Rural Living Linked to Worse Hospital Outcomes for People with Epilepsy

A large study of more than 841,000 hospital admissions found that people with epilepsy living in the most rural U.S. counties experienced worse hospital outcomes than those living in the most urban areas. Researchers found that patients from the most rural counties had nearly twice the odds of dying during hospitalization, were more likely to arrive at the hospital in status epilepticus (a seizure emergency), and were more likely to have prolonged hospital stays. They were also less likely to receive an EEG or be discharged to rehabilitation or skilled nursing facilities.

Importantly, many of these disparities were reduced or disappeared among patients with private insurance, suggesting that access to healthcare resources and coverage may play a significant role in the differences observed. The findings add to growing evidence that people with epilepsy in rural communities face barriers to specialized neurological care and highlight the need for strategies to improve access, including expanded telehealth services.

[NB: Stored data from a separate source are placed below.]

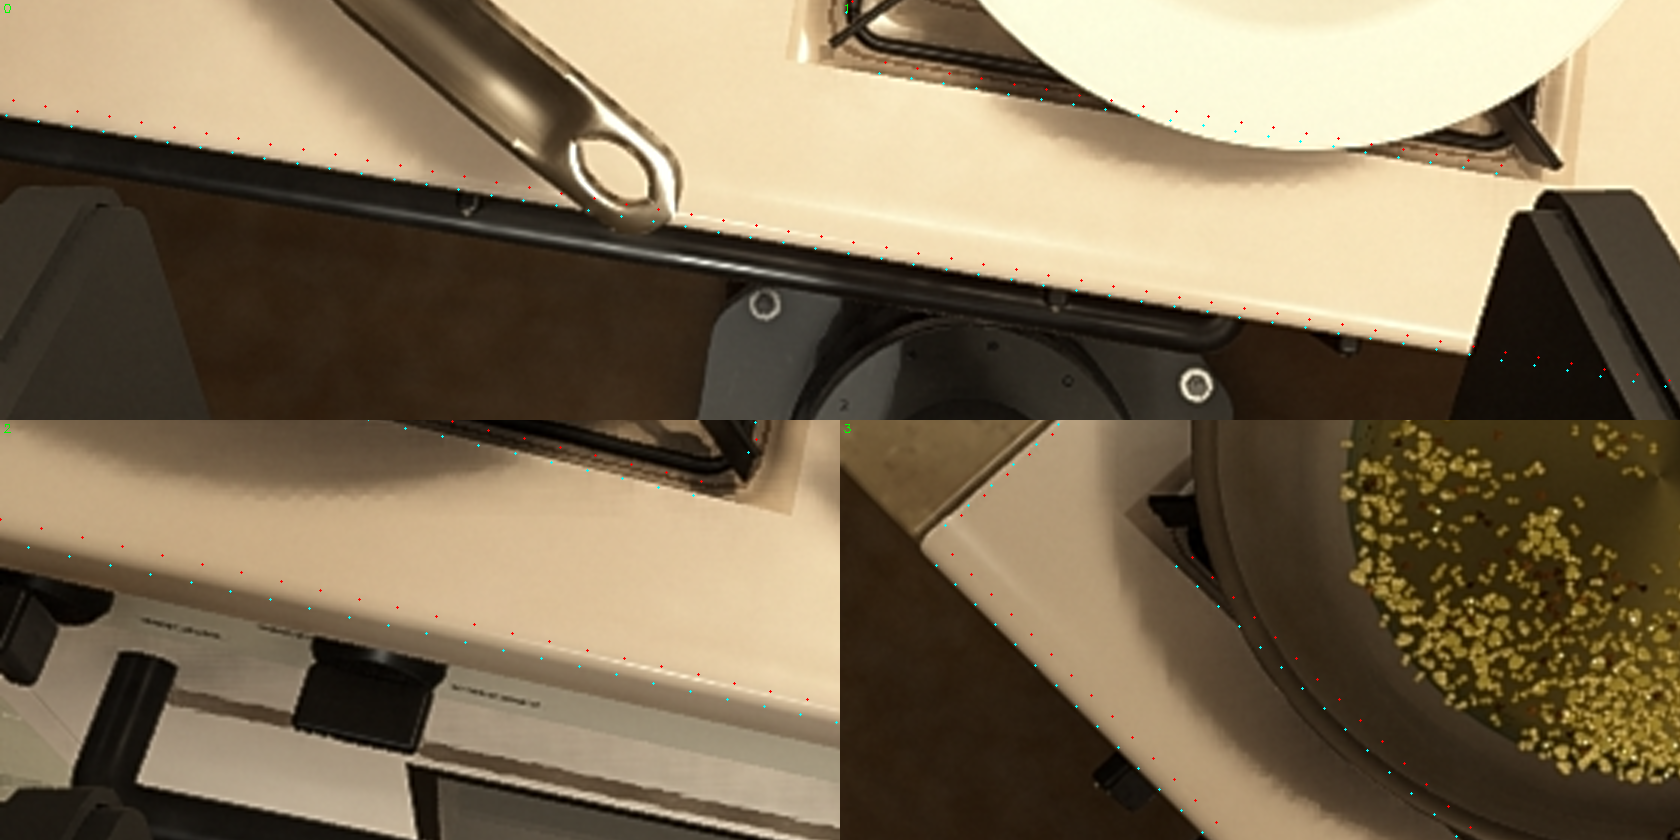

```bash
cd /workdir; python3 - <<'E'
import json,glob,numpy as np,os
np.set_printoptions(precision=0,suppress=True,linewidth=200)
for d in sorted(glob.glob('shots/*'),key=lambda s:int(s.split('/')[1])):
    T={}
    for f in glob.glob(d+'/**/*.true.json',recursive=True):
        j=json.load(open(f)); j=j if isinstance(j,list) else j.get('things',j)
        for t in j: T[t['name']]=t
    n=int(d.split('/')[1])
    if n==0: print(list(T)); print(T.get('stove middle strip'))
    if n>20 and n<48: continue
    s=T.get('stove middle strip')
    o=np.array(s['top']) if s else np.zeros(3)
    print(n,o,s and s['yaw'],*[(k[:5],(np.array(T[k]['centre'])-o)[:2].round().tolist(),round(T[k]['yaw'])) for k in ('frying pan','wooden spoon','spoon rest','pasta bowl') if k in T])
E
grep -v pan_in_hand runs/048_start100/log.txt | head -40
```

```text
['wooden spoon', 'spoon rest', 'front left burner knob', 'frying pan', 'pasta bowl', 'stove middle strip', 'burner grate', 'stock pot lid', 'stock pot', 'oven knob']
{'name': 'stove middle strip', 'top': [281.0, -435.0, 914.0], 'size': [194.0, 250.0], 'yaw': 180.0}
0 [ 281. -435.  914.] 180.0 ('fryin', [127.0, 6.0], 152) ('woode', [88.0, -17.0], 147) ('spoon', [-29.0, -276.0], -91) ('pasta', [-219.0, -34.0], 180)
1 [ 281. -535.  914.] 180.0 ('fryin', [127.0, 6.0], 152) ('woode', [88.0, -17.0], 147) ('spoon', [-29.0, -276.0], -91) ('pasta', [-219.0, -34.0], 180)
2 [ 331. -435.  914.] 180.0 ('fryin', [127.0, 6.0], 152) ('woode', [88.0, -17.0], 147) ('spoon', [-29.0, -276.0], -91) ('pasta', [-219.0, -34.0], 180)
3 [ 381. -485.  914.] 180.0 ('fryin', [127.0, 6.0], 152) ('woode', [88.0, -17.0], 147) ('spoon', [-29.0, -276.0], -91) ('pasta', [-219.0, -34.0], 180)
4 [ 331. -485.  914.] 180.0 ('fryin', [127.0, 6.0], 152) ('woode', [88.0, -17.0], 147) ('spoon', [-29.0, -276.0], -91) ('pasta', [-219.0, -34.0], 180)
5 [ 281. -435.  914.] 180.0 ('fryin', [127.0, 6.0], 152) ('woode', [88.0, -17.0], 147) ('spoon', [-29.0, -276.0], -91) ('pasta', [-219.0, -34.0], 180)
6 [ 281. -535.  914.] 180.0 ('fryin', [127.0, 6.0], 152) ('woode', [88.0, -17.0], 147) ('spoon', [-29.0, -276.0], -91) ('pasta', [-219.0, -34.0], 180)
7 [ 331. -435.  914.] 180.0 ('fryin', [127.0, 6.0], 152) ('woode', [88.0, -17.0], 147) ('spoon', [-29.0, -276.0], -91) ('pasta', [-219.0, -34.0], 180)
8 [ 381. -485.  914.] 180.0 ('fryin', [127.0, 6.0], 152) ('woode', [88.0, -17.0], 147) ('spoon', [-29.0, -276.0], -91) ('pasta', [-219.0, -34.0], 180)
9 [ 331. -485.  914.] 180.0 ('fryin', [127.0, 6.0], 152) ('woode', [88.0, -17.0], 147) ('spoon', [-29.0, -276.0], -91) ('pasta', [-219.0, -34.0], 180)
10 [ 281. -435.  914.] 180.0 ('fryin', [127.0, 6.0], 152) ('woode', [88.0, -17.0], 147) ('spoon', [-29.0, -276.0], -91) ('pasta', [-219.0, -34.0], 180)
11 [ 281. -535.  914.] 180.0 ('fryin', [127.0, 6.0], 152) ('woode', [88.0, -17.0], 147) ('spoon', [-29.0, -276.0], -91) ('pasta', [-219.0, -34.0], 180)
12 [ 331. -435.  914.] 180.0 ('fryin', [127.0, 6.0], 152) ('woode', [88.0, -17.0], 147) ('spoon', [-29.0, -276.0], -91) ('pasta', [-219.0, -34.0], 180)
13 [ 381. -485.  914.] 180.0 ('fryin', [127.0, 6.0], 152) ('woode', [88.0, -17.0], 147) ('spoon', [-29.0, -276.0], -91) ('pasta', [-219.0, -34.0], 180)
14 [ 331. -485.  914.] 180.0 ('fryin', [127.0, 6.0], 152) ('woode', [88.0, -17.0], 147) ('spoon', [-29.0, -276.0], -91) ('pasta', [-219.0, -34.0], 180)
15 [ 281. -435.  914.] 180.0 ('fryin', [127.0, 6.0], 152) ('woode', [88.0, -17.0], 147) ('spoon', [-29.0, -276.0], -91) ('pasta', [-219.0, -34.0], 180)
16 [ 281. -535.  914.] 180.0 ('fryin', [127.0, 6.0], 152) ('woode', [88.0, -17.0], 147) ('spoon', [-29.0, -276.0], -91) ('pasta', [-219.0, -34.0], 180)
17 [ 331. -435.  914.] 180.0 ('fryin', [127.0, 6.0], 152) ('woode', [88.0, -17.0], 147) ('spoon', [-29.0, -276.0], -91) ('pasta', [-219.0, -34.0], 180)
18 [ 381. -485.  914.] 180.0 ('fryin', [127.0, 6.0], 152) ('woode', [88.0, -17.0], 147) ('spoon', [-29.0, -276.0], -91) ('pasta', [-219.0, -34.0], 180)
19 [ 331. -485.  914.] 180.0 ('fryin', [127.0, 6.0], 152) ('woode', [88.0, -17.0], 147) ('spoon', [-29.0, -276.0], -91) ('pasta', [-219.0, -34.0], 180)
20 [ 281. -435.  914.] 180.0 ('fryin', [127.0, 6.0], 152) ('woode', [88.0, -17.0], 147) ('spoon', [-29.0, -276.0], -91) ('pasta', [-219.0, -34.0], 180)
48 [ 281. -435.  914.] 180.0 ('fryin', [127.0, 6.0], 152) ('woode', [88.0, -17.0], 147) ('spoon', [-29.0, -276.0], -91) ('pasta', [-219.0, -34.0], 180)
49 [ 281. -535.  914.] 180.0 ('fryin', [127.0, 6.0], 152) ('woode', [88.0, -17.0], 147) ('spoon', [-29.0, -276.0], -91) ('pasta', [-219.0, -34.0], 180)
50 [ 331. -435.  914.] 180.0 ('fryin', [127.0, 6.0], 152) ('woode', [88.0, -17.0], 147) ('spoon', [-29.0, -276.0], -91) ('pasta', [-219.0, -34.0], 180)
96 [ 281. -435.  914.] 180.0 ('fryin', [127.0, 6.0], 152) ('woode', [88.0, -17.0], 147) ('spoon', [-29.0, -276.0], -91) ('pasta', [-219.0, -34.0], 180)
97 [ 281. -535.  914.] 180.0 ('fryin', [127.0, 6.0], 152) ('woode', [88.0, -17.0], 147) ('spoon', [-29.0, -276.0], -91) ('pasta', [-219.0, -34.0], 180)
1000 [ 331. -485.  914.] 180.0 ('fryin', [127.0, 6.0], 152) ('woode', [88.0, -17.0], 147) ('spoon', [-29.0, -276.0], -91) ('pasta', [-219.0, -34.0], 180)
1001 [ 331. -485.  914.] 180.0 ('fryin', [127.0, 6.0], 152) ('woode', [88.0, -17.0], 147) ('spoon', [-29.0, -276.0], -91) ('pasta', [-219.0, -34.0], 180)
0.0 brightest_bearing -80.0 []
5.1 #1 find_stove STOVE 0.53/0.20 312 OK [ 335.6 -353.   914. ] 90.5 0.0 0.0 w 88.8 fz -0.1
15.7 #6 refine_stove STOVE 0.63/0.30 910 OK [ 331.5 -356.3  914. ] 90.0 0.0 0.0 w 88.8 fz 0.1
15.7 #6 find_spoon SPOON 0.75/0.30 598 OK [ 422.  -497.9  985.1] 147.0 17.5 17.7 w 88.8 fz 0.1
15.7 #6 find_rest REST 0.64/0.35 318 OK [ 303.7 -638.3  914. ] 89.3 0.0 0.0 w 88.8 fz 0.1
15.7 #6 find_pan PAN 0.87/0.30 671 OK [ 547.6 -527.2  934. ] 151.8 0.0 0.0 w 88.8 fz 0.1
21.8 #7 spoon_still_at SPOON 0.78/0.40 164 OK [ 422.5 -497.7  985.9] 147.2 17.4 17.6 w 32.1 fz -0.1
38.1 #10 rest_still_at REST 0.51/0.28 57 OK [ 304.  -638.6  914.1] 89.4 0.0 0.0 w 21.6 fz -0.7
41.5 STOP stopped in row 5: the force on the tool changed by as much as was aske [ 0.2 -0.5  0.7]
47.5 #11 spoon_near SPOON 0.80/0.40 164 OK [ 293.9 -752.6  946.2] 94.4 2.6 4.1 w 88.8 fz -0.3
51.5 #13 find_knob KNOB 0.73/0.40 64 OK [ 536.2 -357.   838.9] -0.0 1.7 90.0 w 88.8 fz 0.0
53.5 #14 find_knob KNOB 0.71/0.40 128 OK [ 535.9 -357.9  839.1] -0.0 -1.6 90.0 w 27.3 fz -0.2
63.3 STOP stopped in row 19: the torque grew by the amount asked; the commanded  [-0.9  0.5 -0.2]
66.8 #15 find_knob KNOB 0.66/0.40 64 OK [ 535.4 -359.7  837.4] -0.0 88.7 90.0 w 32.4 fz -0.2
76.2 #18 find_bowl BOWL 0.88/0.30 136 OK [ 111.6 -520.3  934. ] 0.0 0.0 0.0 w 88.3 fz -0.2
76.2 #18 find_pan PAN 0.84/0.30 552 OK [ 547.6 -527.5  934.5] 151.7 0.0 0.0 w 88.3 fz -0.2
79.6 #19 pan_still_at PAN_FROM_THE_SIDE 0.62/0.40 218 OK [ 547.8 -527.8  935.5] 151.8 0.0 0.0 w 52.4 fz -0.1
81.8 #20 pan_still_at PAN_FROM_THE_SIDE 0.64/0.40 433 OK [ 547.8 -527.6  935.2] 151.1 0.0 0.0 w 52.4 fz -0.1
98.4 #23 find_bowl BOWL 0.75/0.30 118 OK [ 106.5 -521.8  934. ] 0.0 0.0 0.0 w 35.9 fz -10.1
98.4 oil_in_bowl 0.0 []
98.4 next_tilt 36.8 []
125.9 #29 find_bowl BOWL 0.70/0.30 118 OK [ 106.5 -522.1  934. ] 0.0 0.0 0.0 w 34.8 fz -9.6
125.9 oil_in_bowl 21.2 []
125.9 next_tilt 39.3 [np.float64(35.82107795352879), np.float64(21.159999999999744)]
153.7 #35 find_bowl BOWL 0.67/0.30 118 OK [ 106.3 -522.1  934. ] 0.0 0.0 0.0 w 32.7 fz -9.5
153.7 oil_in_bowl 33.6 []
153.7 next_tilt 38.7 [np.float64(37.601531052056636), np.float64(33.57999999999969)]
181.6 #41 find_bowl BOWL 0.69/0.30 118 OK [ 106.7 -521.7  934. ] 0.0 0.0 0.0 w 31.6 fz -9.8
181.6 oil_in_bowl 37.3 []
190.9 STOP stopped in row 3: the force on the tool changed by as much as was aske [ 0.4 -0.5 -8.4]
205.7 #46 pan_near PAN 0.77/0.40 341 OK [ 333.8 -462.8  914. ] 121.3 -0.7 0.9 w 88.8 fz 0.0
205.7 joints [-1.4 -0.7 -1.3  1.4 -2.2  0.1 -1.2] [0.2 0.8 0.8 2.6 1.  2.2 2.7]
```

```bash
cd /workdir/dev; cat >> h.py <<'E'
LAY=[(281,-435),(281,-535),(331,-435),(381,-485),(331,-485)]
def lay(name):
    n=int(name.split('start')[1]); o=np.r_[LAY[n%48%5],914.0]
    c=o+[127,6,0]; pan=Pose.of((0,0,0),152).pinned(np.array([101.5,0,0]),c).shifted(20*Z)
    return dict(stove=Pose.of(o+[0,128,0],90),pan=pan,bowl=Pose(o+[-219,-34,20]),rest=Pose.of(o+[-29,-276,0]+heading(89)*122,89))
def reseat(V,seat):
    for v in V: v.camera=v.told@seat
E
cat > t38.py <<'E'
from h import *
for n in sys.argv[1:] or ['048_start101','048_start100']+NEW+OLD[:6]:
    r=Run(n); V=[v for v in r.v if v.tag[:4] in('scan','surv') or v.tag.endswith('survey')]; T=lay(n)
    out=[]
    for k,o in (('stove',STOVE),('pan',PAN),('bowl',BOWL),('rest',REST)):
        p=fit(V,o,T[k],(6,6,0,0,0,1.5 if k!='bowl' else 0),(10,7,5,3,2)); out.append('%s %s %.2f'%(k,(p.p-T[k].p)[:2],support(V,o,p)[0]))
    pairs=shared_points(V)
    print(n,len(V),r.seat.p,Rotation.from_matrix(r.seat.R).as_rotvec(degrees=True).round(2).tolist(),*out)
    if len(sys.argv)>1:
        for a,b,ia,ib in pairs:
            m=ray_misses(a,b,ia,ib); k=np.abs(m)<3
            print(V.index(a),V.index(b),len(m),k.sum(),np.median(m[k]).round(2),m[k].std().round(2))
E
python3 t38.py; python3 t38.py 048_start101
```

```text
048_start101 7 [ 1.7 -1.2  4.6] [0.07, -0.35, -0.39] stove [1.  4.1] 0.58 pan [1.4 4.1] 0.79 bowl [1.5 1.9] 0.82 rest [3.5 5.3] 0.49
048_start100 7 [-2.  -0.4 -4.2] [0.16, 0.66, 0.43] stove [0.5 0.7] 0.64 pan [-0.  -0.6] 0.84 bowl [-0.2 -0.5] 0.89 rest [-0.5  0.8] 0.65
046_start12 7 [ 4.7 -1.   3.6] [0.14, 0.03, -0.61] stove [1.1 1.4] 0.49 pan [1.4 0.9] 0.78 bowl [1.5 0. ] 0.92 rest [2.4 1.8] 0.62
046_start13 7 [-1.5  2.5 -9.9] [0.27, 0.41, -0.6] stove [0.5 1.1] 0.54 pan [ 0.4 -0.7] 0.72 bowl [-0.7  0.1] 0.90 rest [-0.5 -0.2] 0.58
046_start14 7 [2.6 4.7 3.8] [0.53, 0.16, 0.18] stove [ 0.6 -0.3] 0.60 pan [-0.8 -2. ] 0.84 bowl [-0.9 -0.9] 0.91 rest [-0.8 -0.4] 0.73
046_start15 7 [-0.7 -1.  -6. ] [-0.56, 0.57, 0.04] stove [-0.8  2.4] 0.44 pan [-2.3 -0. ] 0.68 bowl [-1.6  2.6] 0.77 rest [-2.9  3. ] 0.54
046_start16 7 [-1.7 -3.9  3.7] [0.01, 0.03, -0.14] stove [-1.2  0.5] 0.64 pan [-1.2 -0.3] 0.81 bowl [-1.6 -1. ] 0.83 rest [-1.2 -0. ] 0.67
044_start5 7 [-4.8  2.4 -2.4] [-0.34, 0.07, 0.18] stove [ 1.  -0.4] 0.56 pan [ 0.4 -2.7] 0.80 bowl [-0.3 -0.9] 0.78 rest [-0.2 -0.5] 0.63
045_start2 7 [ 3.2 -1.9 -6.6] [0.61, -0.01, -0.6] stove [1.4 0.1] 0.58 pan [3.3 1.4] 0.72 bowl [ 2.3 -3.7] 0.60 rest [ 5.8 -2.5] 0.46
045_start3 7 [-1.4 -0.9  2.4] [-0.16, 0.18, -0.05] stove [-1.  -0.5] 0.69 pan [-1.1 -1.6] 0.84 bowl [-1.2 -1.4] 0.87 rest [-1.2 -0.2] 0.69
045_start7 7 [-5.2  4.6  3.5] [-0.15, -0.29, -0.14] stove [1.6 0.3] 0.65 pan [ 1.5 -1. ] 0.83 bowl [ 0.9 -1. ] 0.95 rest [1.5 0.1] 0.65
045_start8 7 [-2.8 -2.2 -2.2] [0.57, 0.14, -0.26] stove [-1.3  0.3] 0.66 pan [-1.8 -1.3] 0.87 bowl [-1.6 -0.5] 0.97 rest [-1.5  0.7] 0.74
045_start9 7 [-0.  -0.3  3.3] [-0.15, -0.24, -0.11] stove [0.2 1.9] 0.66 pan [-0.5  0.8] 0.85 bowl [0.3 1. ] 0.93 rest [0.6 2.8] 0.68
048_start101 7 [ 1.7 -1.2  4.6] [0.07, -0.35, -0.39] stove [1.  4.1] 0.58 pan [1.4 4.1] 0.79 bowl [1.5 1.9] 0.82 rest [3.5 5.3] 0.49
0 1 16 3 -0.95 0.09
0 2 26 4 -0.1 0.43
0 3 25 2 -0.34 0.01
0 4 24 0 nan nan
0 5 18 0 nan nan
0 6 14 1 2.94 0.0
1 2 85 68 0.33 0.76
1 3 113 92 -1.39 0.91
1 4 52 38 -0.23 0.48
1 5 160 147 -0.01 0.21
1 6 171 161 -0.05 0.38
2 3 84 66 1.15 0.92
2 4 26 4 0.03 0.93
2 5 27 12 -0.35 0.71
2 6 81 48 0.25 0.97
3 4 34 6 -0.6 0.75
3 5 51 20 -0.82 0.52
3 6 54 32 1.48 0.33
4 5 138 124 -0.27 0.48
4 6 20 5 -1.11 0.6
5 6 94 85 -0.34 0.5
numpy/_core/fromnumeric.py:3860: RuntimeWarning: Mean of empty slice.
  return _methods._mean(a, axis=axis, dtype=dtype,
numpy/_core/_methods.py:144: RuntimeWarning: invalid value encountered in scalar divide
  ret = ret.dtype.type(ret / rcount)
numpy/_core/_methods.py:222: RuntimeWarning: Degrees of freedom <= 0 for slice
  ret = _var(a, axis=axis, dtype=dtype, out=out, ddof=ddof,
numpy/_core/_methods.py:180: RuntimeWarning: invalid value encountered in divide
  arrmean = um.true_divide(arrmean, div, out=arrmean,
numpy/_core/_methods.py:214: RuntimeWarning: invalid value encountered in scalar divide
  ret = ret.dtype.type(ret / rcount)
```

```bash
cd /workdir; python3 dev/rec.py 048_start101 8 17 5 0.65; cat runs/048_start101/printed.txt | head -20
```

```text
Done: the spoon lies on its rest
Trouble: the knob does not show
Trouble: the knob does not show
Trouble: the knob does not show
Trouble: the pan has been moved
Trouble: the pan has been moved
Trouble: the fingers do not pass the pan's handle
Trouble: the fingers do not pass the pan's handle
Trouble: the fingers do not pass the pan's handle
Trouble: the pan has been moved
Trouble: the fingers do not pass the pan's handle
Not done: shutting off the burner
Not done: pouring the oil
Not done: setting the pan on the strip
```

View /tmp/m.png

The study was observational and cannot determine whether rural residence directly causes poorer outcomes. Researchers were also unable to account for factors such as seizure frequency, medication adherence, or local emergency medical service availability. Because much of the data were collected before telehealth became widely available during the COVID-19 pandemic, future research will be needed to determine whether expanded virtual care can help reduce these rural–urban disparities.